- Based on: All Together Now
- Directed by: Haniq Halim (FDAM)
- Presented by: Sherry Alhadad
- Country of origin: Malaysia
- Original language: Malay
- No. of seasons: 2
- No. of episodes: 10 + 3 specials (at 24 April 2023)

Production
- Running time: 90 minutes
- Production company: Banijay Asia

Original release
- Network: Astro Ria
- Release: 12 September 2021 – 5 February 2023

Related
- All Together Now (franchise)

= All Together Now Malaysia =

All Together Now Malaysia is a Malaysian reality television music competition series aired on Astro Ria hosted by Sherry Alhadad. It is a Malay version of the series based on British reality television music competition series, All Together Now. The series premiered on 6 June 2021.

On 9 June 2021, Astro had decided to halt the broadcast of the show for the time being due to violation of not following the Standard Operating Procedures (SOPs) during the period of Conditional Movement Control Order (CMCO).

The series then re-broadcast on 12 September 2021 after three months being halted on the channel.

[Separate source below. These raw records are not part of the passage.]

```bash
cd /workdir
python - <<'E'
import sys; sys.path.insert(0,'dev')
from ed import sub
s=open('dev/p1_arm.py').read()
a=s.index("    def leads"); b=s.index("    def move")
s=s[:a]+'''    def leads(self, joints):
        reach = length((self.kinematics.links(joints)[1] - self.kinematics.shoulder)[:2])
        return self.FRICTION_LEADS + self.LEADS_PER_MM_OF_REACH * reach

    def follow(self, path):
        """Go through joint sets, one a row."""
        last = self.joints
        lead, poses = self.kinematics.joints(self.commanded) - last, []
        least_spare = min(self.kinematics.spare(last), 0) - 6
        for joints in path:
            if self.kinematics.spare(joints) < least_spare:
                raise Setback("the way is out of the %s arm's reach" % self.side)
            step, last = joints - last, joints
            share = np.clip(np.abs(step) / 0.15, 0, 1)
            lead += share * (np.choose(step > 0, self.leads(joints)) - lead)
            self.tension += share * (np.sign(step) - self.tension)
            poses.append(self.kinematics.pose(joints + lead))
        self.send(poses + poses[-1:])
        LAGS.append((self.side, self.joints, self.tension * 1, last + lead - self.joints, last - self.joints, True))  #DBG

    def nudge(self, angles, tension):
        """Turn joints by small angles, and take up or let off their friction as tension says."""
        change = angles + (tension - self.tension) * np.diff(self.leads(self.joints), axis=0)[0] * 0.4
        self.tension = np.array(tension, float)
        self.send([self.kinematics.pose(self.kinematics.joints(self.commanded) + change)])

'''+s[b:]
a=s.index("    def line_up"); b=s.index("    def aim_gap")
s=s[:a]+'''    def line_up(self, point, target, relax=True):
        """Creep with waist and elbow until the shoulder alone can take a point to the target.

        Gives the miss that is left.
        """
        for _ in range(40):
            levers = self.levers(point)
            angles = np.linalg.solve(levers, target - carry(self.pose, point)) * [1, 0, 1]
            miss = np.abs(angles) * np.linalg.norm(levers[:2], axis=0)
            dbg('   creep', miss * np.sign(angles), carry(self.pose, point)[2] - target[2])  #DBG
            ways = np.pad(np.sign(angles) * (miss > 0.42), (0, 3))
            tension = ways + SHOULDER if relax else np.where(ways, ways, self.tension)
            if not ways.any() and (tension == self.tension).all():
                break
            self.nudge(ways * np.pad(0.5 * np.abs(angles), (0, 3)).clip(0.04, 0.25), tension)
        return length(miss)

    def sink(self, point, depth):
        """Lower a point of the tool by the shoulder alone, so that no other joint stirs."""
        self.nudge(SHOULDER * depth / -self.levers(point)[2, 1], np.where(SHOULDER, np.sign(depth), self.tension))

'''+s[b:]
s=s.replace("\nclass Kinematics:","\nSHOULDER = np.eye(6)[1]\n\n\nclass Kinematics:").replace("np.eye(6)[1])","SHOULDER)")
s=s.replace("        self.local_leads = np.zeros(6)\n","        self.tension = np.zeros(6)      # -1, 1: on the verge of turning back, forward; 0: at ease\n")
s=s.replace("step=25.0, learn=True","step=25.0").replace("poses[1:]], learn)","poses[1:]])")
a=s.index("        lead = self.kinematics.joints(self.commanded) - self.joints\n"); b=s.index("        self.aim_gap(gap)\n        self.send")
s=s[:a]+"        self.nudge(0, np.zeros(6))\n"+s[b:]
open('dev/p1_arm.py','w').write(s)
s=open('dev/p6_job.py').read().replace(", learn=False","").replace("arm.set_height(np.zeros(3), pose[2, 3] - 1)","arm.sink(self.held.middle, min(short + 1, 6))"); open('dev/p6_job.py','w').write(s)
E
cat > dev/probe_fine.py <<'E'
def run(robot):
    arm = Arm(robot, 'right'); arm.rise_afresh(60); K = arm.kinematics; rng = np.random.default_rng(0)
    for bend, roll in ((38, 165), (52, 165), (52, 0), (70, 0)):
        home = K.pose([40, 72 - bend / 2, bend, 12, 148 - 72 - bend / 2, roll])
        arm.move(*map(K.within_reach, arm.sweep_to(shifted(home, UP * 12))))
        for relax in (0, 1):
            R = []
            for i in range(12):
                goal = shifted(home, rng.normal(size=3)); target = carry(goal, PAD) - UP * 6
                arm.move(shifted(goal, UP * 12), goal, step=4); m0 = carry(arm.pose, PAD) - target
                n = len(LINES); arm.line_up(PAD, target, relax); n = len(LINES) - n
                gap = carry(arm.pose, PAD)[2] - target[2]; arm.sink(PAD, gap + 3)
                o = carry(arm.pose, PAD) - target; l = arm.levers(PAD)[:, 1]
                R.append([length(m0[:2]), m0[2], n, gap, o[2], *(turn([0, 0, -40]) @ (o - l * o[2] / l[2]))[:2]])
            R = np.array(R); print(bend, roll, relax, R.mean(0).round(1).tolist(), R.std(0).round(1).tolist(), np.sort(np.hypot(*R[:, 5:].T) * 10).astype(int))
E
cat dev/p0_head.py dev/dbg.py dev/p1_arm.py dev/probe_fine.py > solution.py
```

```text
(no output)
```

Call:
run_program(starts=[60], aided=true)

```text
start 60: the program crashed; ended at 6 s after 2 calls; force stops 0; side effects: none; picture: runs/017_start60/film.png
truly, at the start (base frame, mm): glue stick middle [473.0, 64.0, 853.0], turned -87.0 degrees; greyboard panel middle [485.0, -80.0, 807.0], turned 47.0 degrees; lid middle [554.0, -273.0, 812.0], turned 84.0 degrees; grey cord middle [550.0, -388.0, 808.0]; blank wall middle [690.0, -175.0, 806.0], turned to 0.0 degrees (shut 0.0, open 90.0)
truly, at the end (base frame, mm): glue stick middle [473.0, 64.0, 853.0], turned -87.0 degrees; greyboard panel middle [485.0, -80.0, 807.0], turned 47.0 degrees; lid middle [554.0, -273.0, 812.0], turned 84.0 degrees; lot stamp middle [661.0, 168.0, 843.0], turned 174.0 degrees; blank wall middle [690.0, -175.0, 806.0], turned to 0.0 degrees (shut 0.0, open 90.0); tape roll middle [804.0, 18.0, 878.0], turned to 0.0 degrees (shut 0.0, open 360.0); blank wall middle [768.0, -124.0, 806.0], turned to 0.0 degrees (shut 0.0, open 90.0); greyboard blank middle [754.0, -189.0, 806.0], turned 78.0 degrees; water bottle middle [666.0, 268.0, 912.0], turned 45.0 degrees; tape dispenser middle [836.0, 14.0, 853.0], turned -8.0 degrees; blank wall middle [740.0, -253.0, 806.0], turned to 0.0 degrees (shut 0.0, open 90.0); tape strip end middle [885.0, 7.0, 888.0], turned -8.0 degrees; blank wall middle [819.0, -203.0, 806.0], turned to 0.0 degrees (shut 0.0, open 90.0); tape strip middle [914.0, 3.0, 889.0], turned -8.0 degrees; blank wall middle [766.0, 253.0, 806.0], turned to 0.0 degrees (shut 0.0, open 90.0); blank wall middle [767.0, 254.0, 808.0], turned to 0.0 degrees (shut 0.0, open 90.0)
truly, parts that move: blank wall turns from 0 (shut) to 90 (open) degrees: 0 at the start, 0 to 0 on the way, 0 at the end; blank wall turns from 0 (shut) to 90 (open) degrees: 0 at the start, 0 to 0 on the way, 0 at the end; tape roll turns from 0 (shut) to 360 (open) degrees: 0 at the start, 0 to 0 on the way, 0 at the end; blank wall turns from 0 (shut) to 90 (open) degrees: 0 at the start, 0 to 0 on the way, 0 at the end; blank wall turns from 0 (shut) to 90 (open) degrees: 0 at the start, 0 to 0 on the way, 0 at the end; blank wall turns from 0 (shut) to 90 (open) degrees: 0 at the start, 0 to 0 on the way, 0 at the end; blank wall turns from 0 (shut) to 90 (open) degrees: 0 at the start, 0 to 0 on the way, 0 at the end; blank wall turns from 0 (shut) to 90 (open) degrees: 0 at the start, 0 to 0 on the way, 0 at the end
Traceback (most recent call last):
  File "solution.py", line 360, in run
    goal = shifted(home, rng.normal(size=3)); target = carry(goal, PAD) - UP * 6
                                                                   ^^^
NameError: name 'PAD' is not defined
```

The series has been renewed for second season and will be premiered starting 11 December 2022.

== Format ==
Compared to the original show, the Malaysia edition has only 50 jurors. The jurors consist of a head of jurors, known as captain, followed by the other 49 jurors as well. Each jurors carry two scores to vote and choose act performers in every act by pressing the buzzer.

===The heats===
During each heat, performers try and outscore their competitors in order to earn a seat on the top three podium. Whenever a performer scores high enough for a podium place, the act in 3rd place is eliminated as a result. From each heat, two acts go through to the series final. Once all acts have sung, the 1st placed performer with the highest score automatically goes through. The acts in 2nd and 3rd sing off against one another and the winner of that sing off earns the second qualification spot.

=== Tie-breaks ===
In the event of a tied score, the decision can be made only by the captain in which one of the two acts is the best act. If the captain chose the new act (performer), the existing act from the podium is going to be replaced with that act and vice versa.

===The sing-off===
For the sing-off at the end of the show, scores are reset to zero and the second and third placed acts perform a new song chosen by the performer itself. In the event that one of the two acts has the higher scores, the performer with the higher scores qualified to the final.